Showing posts with label china. Show all posts
Showing posts with label china. Show all posts

Thursday, November 22, 2012

Power at all costs and Deathly Foolishness


China: Worse Than You Ever Imagined

NOVEMBER 22, 2012

Ian Johnson   

     from the New York Review of Books, more and more books to add to my reading list

Why does the end of lines get cut off ??

http://www.nybooks.com/articles/archives/2012/nov/22/china-worse-you-ever-imagined/?pagination=false



Tombstone: The Great Chinese Famine, 1958–1962
by Yang Jisheng, translated from the Chinese by Stacy Mosher and Guo Jian
Farrar, Straus and Giroux, 629 pp., $35.00                                                  
The Great Famine in China, 1958–1962: A Documentary History
edited by Zhou Xun
Yale University Press, 204 pp., $45.00                                                  
Mao’s Great Famine: The History of China’s Most Devastating Catastrophe, 1958–1962
by Frank Dikötter
Walker, 420 pp., $20.00 (paper)                                                  
Mubei: Zhongguo liushi niandai dajihuang jiushi [Tombstone: A True History of the Great Famine in China in the 1960s] 
by Yang Jisheng
Hong Kong: Tiandi tushu youxian gongsi, Volume 1: 636 pp., Volume 2: 1,208 pp., $30.96                                                  
Hungry Ghosts: Mao’s Secret Famine
by Jasper Becker
Holt, 325 pp., $21.99 (paper)                                                  
johnson_1-112212.jpg
Chinese refugees returning to China from Hong Kong, May 1962
Last summer I took a trip to Xinyang, a rural area of wheat fields and tea plantations in central China’s Henan province. I met a pastor, a former political prisoner, and together we made a day trip to Rooster Mountain, a onetime summer retreat for Western missionaries and later for Communist officials. From its peak we looked down on China’s Central Plains, which stretch six hundred miles up toward Beijing.
Over the past few decades, the region below us had become one of the centers of Christianity in China, and I asked him why. He said it was a reaction to the lawlessness and rootlessness in local society. “Henan is chaotic,” he said, “and we offer something moral amid so much immorality.”
I thought of the many scandals that have hit Henan province in recent years—the “AIDS villages” populated by locals who sold their blood to companies that reused infected needles, or the charismatic millennial movements that had sprung up.
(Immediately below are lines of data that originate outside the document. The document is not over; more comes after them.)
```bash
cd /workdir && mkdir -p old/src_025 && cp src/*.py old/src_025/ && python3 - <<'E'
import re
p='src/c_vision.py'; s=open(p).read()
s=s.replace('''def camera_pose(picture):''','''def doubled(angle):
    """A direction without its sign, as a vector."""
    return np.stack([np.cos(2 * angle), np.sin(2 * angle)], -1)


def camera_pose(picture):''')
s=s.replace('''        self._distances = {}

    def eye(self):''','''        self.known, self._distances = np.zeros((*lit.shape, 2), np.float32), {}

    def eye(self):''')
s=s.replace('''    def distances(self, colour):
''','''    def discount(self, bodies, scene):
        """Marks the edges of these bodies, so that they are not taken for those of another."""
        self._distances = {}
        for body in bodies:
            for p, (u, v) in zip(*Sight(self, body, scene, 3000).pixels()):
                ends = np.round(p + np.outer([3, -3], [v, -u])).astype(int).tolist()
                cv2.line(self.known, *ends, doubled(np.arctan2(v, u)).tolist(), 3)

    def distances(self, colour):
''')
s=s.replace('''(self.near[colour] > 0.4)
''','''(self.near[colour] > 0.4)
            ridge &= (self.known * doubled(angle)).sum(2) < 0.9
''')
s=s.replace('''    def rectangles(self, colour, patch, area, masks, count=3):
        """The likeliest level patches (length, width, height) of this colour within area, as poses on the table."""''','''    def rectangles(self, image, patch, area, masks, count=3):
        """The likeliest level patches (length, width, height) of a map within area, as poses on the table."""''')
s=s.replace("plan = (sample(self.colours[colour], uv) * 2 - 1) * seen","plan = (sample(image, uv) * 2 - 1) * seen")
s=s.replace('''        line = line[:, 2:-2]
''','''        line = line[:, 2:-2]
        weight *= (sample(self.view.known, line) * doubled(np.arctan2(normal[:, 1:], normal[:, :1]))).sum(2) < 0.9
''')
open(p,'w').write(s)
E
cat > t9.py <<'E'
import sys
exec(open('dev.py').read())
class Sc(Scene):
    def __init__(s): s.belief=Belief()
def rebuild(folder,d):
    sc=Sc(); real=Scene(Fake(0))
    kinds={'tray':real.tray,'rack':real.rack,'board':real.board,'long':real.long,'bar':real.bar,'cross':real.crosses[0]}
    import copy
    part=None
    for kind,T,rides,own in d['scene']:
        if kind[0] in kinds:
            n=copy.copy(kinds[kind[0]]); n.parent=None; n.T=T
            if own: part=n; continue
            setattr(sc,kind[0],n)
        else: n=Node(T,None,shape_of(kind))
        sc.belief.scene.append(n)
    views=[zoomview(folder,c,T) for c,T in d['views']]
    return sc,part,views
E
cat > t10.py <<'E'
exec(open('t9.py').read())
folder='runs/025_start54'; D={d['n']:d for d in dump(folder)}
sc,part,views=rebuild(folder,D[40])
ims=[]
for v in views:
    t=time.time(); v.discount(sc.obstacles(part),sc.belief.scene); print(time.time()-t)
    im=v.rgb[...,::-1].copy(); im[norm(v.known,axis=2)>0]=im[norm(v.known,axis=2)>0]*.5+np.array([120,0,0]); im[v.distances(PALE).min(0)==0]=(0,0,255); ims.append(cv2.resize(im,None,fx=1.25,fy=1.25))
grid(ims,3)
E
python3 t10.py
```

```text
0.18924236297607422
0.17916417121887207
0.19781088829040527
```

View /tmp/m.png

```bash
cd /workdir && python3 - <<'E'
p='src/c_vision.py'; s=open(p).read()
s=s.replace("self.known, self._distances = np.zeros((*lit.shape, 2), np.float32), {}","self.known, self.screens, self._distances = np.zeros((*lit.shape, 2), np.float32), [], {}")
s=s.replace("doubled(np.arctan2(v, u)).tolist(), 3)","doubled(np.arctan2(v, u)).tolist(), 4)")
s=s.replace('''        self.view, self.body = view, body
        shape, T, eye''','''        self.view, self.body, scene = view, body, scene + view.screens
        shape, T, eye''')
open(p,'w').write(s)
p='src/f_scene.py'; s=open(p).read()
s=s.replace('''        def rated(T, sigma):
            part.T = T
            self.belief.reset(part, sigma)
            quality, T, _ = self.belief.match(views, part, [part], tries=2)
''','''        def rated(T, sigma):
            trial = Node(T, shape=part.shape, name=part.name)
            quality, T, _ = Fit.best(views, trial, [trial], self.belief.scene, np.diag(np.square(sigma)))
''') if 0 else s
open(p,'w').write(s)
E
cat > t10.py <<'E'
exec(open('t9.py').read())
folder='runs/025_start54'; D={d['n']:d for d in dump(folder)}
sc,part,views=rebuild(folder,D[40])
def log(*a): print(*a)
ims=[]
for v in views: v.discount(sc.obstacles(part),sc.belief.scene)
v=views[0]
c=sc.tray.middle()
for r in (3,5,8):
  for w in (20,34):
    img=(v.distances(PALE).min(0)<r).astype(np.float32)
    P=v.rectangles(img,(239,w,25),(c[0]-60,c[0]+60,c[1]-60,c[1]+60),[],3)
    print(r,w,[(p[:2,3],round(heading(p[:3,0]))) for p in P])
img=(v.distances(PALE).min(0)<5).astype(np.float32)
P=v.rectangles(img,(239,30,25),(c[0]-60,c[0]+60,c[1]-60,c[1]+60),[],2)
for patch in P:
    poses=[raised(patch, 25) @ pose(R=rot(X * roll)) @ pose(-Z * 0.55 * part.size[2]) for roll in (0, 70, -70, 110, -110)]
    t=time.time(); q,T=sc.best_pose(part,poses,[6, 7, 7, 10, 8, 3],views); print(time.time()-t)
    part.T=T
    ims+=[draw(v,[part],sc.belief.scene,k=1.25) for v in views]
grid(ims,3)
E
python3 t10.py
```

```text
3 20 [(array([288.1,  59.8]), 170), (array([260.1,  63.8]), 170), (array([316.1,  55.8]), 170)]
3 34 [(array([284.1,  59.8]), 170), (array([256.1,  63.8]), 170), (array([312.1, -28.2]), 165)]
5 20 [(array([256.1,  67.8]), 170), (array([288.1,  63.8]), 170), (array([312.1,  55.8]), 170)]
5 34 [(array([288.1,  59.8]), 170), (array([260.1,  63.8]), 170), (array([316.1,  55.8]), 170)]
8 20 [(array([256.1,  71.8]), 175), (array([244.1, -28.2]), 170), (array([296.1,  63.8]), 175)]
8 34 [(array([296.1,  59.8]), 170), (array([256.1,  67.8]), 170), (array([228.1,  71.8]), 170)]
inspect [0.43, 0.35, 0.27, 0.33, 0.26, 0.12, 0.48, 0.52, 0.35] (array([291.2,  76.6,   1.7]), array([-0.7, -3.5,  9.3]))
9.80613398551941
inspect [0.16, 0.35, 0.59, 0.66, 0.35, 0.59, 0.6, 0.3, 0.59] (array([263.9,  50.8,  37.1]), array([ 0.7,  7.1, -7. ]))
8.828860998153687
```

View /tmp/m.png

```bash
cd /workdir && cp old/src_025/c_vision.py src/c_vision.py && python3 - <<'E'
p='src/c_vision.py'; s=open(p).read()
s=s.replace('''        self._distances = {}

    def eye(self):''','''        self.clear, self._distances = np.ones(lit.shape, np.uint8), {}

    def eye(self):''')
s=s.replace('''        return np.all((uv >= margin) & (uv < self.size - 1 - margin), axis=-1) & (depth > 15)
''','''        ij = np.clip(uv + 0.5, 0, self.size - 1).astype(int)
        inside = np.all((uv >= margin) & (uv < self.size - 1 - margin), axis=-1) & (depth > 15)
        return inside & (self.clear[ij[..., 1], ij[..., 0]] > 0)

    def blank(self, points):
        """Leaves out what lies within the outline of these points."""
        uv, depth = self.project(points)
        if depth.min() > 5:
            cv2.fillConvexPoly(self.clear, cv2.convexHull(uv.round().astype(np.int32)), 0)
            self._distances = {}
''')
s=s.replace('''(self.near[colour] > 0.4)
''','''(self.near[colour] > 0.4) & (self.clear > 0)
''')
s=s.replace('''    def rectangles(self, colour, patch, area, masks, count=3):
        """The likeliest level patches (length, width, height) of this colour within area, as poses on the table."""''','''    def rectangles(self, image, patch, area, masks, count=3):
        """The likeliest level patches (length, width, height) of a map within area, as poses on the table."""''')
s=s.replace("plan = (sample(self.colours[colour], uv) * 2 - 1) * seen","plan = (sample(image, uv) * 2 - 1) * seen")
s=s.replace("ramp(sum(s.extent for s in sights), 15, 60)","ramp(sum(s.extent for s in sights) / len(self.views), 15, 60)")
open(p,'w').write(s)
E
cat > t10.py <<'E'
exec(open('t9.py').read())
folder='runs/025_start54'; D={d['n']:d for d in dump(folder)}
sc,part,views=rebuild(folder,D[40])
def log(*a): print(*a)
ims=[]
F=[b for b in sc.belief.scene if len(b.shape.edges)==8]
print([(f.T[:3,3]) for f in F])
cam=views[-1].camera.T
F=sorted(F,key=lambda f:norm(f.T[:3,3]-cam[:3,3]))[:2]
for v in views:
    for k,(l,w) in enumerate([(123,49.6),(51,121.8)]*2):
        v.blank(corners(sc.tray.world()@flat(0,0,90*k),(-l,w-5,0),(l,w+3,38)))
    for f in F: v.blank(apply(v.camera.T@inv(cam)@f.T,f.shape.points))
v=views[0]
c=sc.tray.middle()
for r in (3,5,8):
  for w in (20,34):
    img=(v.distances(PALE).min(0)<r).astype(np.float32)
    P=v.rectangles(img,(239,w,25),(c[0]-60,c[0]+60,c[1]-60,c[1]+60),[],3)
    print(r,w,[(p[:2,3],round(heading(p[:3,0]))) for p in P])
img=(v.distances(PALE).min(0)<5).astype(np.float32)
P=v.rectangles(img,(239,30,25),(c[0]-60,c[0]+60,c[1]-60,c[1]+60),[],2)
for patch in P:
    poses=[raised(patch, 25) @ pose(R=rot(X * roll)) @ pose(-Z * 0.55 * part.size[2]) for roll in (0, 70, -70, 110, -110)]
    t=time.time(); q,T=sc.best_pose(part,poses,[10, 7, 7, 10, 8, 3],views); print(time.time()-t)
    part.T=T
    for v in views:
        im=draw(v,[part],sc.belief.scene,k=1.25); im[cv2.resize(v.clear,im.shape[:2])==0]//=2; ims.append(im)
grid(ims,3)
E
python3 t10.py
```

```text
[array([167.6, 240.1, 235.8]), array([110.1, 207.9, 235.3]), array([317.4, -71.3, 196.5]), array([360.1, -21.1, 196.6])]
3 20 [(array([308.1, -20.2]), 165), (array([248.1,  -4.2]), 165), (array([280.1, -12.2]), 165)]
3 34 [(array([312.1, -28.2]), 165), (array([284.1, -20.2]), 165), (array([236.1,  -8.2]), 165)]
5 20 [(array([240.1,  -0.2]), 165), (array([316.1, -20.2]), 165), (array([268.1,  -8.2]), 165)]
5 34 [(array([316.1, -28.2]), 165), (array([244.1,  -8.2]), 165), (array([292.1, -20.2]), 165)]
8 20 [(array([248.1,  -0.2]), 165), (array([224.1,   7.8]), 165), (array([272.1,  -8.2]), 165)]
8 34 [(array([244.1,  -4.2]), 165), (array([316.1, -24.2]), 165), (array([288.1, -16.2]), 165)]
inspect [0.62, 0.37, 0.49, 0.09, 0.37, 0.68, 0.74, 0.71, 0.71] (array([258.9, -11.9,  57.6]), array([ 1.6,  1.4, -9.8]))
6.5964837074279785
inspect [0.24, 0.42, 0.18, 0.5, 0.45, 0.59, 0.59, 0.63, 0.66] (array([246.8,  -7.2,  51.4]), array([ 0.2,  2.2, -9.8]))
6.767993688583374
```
Crime is high and local officials notoriously brutal, running their districts like fiefdoms. But didn’t many other parts of China have such troubles?
“It’s different here,” he said slowly, looking at me carefully, trying to explain something very complex and painful that he wasn’t sure would be comprehensible. “Traditional life was wiped out around the time I was born, fifty years ago. Since then it has been a difficult area, with no foundation to society. Most people in China haven’t heard of this but here in Xinyang, people all know.
“It was called the Xinyang Incident. It destroyed this area like the wrath of God on Judgment Day.”
The Xinyang Incident is the subject of the first chapter of Tombstone: The Great Chinese Famine, 1958–1962, the Chinese journalist Yang Jisheng’s epic account of the worst famine in history. Yang conservatively estimates that 36 million people died of unnatural causes, mostly due to starvation but also government-instigated torture and murder of those who opposed the Communist Party’s maniacal economic plans that caused the catastrophe. Its epicenter was Xinyang County, where one in eight people died from the famine. The sixty pages Yang spends on Xinyang are a tour de force, a brutal vignette of people dying at the sides of roads, family members eating one another to survive, police blocking refugees from leaving villages, and desperate pleas ignored by Mao Zedong and his spineless courtiers. It is a chapter that describes a society laid so low that the famine’s effects are still felt half a century later.
Originally published in 2008, the Chinese version of Tombstoneis a legendary book in China.1 It is hard to find an intellectual in Beijing who has not read it, even though it remains banned and was only published in Hong Kong. Yang’s great success is using the Communist Party’s own records to document, as he puts it, “a tragedy unprecedented in world history for tens of millions of people to starve to death and to resort to cannibalism during a period of normal climate patterns with no wars or epidemics.”
Tombstone is a landmark in the Chinese people’s own efforts to confront their history, despite the fact that the party responsible for the Great Famine is still in power. This fact is often lost on outsiders who wonder why the Chinese haven’t delved into their history as deeply as the Germans or Russians or Cambodians. In this sense, Yang is like Aleksandr Solzhenitsyn: someone inside the system trying to uncover its darkest secrets.